Ganaron el odio a las Farc y la ficción aquella de que el voto por el Sí sentaría al punto a Timochenko en la silla presidencial, e implantaría el castrochavismo en Colombia. Ganó el expresidente Uribe silla primera en una eventual renegociación de paz. Ganó el Centro Democrático posibilidades ciertas de disputarse la presidencia en 2018. Ganó espacio la contrapropuesta de la ultraderecha al programa de cambio rural y ampliación de la democracia que el acuerdo de La Habana incorporaba. Reformas capaces de desactivar la bomba social que reverbera en la desigualdad sin esperanza y es caldo de cultivo para cualquier solución heterodoxa. Si logra esa fuerza política imponerse contra ellas, le habrá despejado el camino al castrochavismo. No son los Rodrigo Londoño, Timochenko ayer, quienes puedan encarnar esa amenaza. Esta se sazona es en la impaciencia del país vejado en la injusticia, hoy en rebeldía contra el miedo que lo paralizaba. Un proyecto tal en cabeza de su único doliente, el partido de las Farc con 4% de favorabilidad política, no tiene porvenir. Además, no pega aquí el castrochavismo que germinó en las particulares condiciones de Venezuela.

El No, opción que una dirigencia de extrema derecha vendió como panacea para la patria, niega el cambio democrático y gradual que Colombia pide a gritos, y propicia así un estallido social que desemboque en el régimen de marras. Con pretexto de amenaza marxista, exacerbó el uribismo el imaginario anticomunista de la Guerra Fría, en esta democracia de mentirijillas que lo mismo elige al brazo político del narcoparamilitarismo que le niega, inflexible, un espacio a la opción socialista que discurre en la legalidad.

Es que la sociedad se despabila. A la voz de paz y democracia, tras una vida de sufrimiento y rabia contenida, renace, verbigracia, el movimiento campesino, tras el aplastamiento de la ANUC. Y otra sacudida emblemática: la población LGBTI da la cara, conquista en pocos años todos sus derechos; y se deja representar en el coraje de dos parlamentarias y dos ministras que se presentan ante el mundo como pareja.
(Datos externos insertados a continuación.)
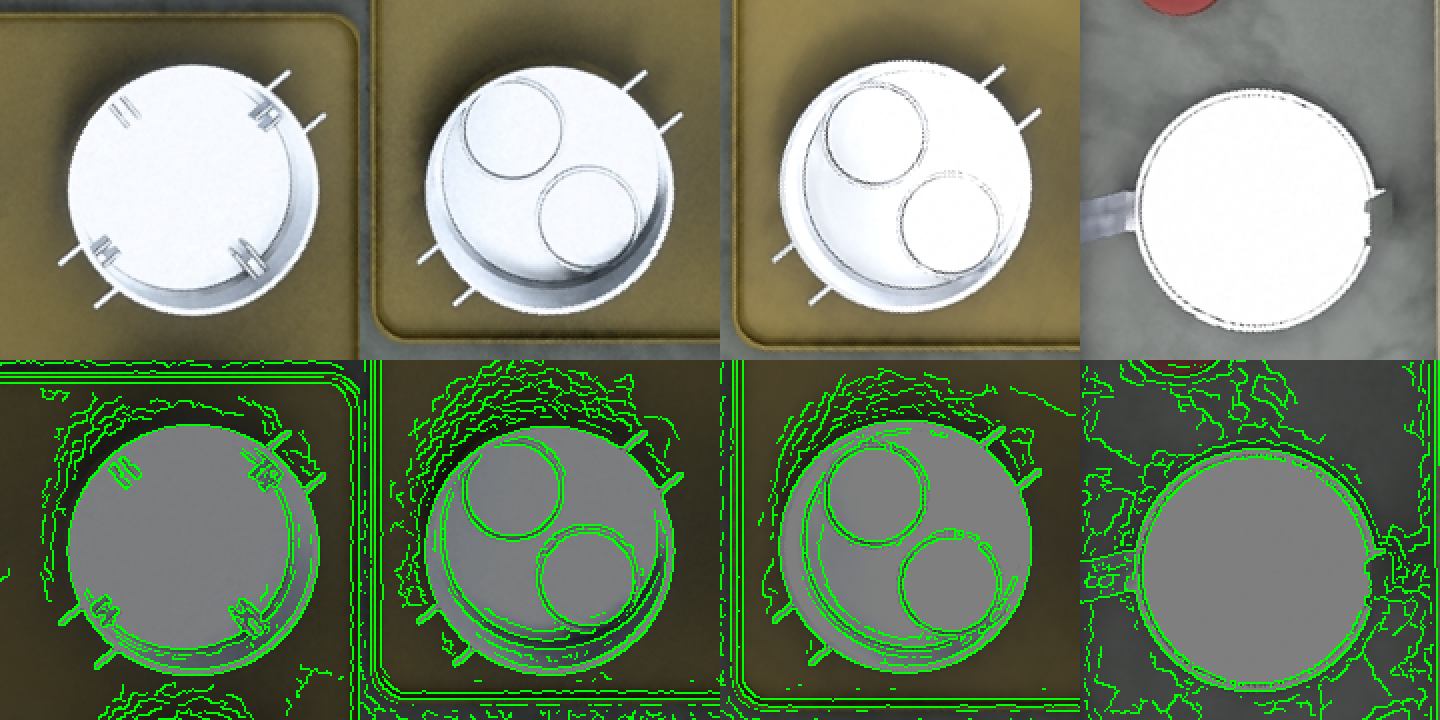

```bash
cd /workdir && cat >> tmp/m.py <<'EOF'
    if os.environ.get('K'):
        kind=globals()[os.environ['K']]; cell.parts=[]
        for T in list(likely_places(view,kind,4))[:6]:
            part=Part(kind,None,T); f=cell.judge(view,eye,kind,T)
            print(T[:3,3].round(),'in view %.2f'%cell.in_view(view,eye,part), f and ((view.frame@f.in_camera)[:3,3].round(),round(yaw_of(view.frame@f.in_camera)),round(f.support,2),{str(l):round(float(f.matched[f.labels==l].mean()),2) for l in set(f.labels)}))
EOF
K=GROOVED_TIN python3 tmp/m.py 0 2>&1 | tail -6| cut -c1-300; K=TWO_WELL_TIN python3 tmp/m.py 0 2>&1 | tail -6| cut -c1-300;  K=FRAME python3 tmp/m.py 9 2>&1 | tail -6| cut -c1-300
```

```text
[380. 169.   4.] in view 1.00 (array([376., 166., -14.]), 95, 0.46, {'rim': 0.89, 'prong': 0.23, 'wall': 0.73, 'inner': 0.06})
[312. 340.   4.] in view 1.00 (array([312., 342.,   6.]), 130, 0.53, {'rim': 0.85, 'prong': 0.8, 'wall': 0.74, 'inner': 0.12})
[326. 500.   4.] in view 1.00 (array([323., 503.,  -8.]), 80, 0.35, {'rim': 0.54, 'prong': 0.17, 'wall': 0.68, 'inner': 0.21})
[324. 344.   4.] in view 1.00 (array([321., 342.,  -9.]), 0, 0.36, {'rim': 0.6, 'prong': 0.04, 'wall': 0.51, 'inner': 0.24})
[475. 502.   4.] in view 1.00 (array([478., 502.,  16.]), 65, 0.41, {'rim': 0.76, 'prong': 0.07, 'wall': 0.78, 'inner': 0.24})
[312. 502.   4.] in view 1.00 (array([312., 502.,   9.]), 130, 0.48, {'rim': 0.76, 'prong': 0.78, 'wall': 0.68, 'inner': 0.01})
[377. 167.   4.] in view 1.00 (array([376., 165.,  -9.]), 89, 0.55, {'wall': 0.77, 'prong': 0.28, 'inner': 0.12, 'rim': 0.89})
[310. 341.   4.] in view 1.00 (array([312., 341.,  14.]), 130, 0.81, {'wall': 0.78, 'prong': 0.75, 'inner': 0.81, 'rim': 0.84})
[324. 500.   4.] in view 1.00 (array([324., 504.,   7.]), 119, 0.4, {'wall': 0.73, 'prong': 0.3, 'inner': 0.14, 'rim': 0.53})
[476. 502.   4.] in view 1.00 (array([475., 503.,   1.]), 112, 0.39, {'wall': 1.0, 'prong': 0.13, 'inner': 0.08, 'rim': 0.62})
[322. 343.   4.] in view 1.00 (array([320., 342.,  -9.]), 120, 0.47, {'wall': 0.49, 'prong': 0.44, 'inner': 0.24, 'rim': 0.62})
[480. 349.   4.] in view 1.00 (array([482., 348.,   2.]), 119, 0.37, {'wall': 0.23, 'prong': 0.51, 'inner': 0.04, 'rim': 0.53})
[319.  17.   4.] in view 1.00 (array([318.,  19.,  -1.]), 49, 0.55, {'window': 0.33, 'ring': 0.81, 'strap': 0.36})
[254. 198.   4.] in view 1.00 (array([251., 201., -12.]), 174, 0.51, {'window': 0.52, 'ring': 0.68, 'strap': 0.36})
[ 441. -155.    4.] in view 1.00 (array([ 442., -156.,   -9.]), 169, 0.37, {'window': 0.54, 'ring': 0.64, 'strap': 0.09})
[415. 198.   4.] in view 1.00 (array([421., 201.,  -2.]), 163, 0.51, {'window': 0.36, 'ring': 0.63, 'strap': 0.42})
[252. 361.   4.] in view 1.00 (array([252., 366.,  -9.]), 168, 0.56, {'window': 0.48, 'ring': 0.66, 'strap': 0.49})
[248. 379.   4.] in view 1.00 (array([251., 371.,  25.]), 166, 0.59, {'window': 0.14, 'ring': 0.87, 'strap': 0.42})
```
Viene esta comunidad de ser blanco de limpieza social, vergonzoso método de profilaxis en sociedades enfermas. Logros impensables en un país donde un pastor cristiano denuncia la llegada del Anticristo vomitando desde La Habana lenguas de fuego para imponernos una dictadura gay; donde otros de su estirpe amenazan con cambiar la Biblia por el fusil, si gana el Sí a la paz.

Claro que las Farc ponen la mira en el castrochavismo; pero no hay con quién. La ventaja es que este reto forzará al resto de partidos a definir nítidamente sus propuestas. Para la izquierda democrática, una eventual alianza con el de las odiadas Farc podrá ser el abrazo del oso. Por otra parte, no podría replicarse a pie juntillas aquel modelo en Colombia, como lo señala Juanita León. No hay aquí mito fundacional en cabeza de un héroe histórico: Tirofijo no es Simón Bolívar. Ni cuenta nuestra izquierda con un caudillo capaz de llenar el vacío de la vieja política, ahogada en corrupción. Peor aún, más antipatía despiertan las Farc que los partidos tradicionales. Y con Cuba no se cuenta, como contó Chávez, porque ahora Raúl Castro liba mojitos con Obama. Para rematar, la imagen de una Venezuela que se desmorona no invita a suscribir su Socialismo del siglo XXI.

Pero si, envalentonado con el triunfo del No, concurre el uribismo al gran pacto nacional por la paz que el Presidente Santos convoca, para desmontar las reformas acordadas en La Habana, habrá creado esa derecha las condiciones para una deriva castrochavista. No está el palo para cucharas de ninguna iglesia, menos aún la de la nomenclatura venezolana.